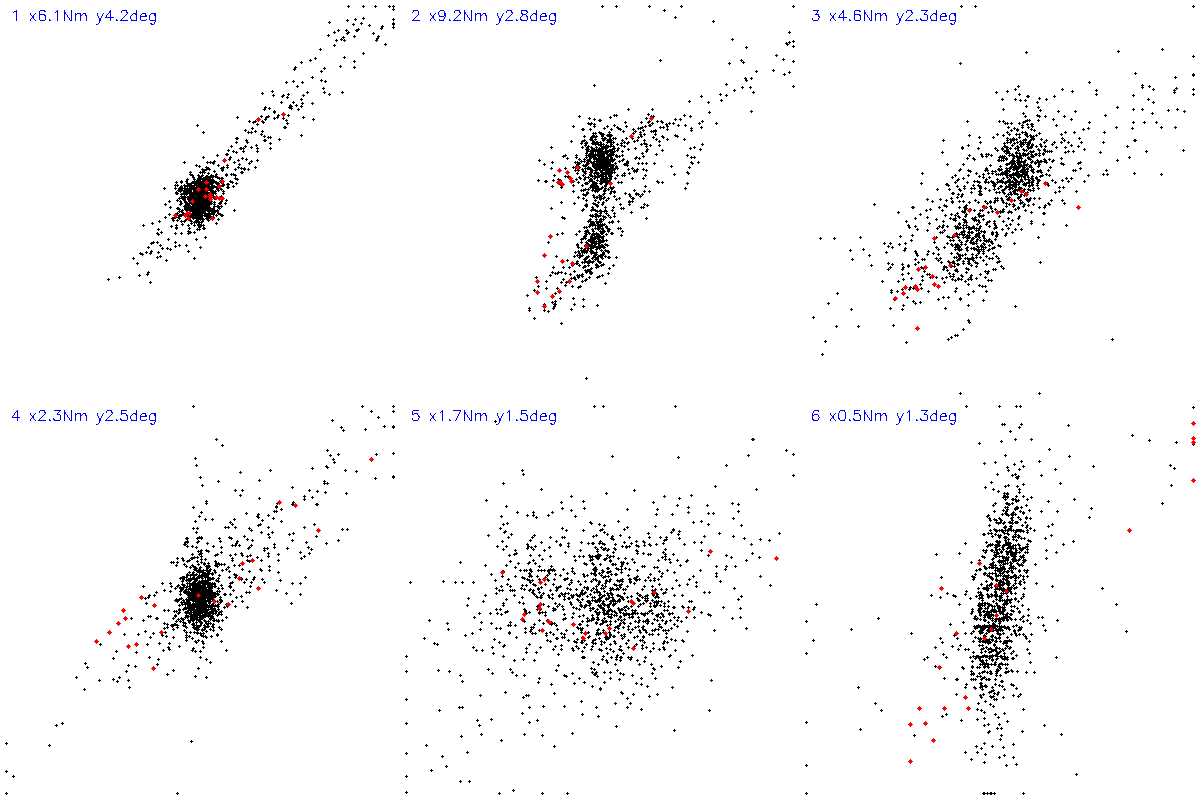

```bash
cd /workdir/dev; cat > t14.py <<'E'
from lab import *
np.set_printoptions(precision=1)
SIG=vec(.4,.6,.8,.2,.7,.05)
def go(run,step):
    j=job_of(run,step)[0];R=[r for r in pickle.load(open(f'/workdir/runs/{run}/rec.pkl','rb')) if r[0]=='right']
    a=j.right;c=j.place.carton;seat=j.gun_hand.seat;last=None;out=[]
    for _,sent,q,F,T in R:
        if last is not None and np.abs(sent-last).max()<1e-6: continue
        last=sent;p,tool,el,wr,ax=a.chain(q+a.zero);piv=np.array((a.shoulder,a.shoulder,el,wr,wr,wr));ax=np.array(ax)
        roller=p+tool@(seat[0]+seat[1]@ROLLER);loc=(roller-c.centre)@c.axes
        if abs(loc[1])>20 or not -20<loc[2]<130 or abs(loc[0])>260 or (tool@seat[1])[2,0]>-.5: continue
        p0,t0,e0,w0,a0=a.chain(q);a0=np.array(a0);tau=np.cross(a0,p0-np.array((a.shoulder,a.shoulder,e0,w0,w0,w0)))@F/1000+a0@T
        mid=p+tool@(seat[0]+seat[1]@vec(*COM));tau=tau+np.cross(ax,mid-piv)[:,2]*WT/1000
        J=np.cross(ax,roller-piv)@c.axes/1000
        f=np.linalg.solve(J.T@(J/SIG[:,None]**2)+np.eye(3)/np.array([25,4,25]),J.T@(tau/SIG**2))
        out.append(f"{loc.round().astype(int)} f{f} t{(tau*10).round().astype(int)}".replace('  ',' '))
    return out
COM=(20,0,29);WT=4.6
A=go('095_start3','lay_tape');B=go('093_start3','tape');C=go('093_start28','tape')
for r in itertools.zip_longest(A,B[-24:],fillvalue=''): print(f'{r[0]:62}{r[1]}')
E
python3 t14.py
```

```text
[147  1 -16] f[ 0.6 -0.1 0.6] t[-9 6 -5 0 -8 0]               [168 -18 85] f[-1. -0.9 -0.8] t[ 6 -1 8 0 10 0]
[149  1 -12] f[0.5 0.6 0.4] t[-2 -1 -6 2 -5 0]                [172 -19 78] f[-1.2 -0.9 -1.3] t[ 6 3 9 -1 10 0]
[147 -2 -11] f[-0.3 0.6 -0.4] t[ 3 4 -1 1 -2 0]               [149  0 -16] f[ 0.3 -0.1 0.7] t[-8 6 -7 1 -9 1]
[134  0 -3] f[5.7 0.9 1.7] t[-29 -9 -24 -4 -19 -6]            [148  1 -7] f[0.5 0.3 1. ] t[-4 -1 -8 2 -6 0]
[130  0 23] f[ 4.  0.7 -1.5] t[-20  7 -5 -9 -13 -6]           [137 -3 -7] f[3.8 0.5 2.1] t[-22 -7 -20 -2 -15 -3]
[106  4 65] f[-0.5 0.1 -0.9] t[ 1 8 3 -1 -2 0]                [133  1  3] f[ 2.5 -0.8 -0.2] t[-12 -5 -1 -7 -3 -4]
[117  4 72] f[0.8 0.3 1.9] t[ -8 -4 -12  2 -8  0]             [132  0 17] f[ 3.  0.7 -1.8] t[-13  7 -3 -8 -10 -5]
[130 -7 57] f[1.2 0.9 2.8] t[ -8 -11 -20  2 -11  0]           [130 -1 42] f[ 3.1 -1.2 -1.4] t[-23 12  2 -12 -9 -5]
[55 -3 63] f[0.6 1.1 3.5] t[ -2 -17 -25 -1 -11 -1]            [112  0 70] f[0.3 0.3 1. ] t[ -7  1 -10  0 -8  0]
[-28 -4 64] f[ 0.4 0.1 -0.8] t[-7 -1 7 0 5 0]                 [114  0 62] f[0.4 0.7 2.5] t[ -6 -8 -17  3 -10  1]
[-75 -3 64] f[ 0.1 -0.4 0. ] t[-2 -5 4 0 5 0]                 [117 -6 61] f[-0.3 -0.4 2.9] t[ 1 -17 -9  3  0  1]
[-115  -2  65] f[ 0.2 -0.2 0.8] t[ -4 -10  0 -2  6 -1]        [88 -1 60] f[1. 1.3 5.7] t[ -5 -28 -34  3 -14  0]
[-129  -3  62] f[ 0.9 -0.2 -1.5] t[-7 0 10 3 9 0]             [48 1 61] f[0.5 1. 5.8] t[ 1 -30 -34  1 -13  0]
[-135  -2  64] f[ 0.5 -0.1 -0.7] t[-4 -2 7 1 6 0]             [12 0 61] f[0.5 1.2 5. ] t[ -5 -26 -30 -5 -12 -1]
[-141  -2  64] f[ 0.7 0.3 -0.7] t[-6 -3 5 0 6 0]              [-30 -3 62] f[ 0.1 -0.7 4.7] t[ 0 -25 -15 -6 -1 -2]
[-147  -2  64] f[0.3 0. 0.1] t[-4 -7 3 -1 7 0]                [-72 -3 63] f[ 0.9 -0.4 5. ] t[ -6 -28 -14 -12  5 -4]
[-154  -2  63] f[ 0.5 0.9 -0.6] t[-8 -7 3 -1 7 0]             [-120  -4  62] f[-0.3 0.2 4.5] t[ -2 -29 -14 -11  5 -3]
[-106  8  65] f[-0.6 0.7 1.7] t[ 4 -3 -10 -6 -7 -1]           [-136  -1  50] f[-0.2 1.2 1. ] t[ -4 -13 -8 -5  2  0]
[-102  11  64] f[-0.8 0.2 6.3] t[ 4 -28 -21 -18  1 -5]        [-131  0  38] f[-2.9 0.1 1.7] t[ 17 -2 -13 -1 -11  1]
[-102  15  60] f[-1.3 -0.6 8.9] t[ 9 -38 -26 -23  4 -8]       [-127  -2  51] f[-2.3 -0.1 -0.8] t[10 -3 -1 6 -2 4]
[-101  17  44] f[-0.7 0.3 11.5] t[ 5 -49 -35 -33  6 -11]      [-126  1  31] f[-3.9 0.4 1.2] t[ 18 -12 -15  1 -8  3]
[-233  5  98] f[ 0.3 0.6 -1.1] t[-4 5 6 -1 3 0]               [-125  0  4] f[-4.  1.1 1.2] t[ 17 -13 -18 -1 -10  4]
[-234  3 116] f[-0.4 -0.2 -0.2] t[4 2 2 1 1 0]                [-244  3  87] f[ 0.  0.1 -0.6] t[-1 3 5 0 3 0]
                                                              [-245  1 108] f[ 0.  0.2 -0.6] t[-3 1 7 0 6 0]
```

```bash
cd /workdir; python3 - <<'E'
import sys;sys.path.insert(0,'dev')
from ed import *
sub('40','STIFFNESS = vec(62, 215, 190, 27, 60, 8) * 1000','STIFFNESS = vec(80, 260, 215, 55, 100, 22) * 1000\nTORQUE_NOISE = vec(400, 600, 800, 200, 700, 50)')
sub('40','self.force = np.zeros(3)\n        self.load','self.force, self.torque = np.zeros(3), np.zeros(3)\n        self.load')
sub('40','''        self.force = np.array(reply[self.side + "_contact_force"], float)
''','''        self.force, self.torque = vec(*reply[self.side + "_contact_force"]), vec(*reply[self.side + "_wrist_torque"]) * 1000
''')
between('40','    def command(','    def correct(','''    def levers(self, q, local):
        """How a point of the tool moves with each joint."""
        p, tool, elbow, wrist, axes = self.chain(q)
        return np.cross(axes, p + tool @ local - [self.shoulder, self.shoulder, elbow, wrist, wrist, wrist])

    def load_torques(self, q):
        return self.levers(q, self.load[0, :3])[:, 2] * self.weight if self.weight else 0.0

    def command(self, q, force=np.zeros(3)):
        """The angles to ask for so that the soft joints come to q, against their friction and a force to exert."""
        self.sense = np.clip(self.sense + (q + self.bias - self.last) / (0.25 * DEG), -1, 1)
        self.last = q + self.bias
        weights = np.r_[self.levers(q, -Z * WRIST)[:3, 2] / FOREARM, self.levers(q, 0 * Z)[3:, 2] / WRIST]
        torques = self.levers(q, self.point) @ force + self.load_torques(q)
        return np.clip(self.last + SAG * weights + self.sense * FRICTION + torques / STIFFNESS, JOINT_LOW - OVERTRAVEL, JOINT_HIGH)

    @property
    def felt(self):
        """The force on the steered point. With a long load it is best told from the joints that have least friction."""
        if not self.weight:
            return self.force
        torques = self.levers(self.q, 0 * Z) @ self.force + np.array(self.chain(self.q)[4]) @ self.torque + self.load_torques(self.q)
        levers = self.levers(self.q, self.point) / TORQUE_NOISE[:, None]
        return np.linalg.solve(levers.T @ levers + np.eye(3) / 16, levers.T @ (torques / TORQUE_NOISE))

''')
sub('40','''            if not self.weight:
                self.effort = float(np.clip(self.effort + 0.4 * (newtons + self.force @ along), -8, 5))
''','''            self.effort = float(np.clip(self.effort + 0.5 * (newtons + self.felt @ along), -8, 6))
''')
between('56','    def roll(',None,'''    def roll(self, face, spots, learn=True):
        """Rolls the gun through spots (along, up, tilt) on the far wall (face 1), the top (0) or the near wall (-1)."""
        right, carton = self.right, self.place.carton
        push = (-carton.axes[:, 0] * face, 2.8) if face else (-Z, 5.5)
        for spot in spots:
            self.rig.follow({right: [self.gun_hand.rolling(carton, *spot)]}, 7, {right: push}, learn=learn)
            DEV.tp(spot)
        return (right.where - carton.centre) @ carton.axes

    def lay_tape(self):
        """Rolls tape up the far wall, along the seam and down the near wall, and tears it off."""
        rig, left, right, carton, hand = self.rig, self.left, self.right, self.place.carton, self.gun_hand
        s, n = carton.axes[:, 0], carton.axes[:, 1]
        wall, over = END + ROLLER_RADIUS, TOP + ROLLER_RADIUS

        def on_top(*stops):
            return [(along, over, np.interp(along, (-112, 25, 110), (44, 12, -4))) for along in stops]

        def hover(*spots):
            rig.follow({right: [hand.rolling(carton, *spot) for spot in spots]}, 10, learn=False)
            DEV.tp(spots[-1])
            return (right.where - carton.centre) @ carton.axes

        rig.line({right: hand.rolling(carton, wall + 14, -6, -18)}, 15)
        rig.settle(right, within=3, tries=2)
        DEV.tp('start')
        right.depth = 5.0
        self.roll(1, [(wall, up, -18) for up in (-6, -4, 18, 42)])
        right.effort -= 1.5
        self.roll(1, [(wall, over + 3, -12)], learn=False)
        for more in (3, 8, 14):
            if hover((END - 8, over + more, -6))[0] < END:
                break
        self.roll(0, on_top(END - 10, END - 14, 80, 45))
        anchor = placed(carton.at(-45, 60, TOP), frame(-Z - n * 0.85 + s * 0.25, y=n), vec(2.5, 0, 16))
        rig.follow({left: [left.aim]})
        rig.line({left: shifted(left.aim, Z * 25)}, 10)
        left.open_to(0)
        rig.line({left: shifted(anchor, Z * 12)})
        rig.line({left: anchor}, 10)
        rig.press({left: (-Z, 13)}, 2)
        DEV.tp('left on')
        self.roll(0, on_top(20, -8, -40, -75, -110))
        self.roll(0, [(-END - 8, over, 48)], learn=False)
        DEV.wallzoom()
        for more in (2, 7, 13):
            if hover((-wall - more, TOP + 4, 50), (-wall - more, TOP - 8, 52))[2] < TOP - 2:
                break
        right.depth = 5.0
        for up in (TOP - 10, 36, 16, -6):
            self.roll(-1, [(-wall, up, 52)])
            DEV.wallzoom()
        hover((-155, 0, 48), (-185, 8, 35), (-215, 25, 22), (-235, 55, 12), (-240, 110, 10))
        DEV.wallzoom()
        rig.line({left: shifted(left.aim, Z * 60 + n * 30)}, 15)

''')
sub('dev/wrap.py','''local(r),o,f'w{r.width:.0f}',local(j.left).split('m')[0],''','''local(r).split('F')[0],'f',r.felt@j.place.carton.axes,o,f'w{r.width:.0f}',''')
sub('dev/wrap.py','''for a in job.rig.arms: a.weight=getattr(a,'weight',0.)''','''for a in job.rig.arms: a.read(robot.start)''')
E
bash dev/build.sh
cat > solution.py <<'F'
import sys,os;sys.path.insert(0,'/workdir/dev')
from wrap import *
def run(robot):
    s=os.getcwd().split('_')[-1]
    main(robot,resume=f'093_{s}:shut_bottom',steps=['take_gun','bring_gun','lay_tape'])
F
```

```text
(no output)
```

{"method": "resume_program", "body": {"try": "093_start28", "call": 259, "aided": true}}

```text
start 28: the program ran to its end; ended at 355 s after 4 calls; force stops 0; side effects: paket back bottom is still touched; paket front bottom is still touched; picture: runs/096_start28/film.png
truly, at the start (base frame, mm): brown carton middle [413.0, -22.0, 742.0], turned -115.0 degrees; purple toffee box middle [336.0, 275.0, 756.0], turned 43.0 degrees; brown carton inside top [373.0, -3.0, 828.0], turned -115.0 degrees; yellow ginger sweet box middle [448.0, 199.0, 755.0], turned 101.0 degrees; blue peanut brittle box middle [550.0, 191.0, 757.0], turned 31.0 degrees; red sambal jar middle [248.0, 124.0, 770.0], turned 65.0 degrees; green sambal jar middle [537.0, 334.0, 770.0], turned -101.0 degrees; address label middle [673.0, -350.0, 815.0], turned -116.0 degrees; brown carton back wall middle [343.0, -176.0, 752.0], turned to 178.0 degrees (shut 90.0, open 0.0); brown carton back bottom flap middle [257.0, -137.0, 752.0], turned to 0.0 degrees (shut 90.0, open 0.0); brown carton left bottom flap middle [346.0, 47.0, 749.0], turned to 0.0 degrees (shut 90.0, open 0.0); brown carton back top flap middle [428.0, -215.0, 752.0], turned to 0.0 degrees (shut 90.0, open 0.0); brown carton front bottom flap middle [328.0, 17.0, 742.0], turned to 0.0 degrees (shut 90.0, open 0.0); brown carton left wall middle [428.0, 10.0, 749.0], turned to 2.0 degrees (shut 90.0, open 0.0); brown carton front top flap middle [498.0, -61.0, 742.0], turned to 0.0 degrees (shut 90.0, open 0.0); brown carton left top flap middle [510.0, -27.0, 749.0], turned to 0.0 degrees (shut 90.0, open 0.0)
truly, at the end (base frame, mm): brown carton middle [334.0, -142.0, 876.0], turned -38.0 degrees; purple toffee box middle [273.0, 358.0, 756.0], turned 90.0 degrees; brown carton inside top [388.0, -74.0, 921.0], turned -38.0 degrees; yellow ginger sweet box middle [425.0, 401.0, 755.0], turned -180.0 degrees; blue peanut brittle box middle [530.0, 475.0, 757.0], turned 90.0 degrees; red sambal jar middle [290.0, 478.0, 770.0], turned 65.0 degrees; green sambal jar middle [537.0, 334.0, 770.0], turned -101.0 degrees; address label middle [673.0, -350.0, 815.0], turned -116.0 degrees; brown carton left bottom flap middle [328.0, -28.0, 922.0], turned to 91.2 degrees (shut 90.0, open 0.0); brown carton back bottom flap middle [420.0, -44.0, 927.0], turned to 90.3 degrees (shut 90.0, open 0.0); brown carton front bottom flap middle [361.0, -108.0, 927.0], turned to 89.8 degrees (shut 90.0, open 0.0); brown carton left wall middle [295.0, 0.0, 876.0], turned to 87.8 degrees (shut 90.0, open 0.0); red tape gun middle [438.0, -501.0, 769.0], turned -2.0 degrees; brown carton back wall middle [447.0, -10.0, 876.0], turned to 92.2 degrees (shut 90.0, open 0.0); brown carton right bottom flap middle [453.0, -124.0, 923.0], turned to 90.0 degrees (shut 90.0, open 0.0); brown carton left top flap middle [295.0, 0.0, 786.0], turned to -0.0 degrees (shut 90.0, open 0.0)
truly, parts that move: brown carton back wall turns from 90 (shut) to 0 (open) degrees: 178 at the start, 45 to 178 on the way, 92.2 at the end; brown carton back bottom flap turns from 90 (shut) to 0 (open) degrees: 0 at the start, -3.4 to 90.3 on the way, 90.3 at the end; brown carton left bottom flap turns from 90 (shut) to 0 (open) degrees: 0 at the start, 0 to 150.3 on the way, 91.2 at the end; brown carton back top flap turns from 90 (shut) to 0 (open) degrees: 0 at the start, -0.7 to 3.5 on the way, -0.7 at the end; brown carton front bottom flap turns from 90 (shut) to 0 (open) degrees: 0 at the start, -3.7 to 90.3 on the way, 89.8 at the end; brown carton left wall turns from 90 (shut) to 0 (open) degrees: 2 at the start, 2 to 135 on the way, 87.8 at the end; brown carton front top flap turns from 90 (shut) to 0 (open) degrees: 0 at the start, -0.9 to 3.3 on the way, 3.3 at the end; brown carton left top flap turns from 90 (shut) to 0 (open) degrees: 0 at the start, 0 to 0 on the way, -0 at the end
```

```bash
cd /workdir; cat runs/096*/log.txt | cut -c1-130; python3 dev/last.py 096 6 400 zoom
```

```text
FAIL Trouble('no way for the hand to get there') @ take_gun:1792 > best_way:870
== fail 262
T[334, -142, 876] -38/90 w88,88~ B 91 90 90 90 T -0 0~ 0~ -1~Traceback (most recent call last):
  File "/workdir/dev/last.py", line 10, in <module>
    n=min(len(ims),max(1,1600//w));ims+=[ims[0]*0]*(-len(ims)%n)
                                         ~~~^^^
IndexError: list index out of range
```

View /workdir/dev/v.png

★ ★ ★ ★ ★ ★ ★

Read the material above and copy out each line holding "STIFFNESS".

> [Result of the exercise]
sub('40','STIFFNESS = vec(62, 215, 190, 27, 60, 8) * 1000','STIFFNESS = vec(80, 260, 215, 55, 100, 22) * 1000\nTORQUE_NOISE = vec(400, 600, 800, 200, 700, 50)')
        return np.clip(self.last + SAG * weights + self.sense * FRICTION + torques / STIFFNESS, JOINT_LOW - OVERTRAVEL, JOINT_HIGH)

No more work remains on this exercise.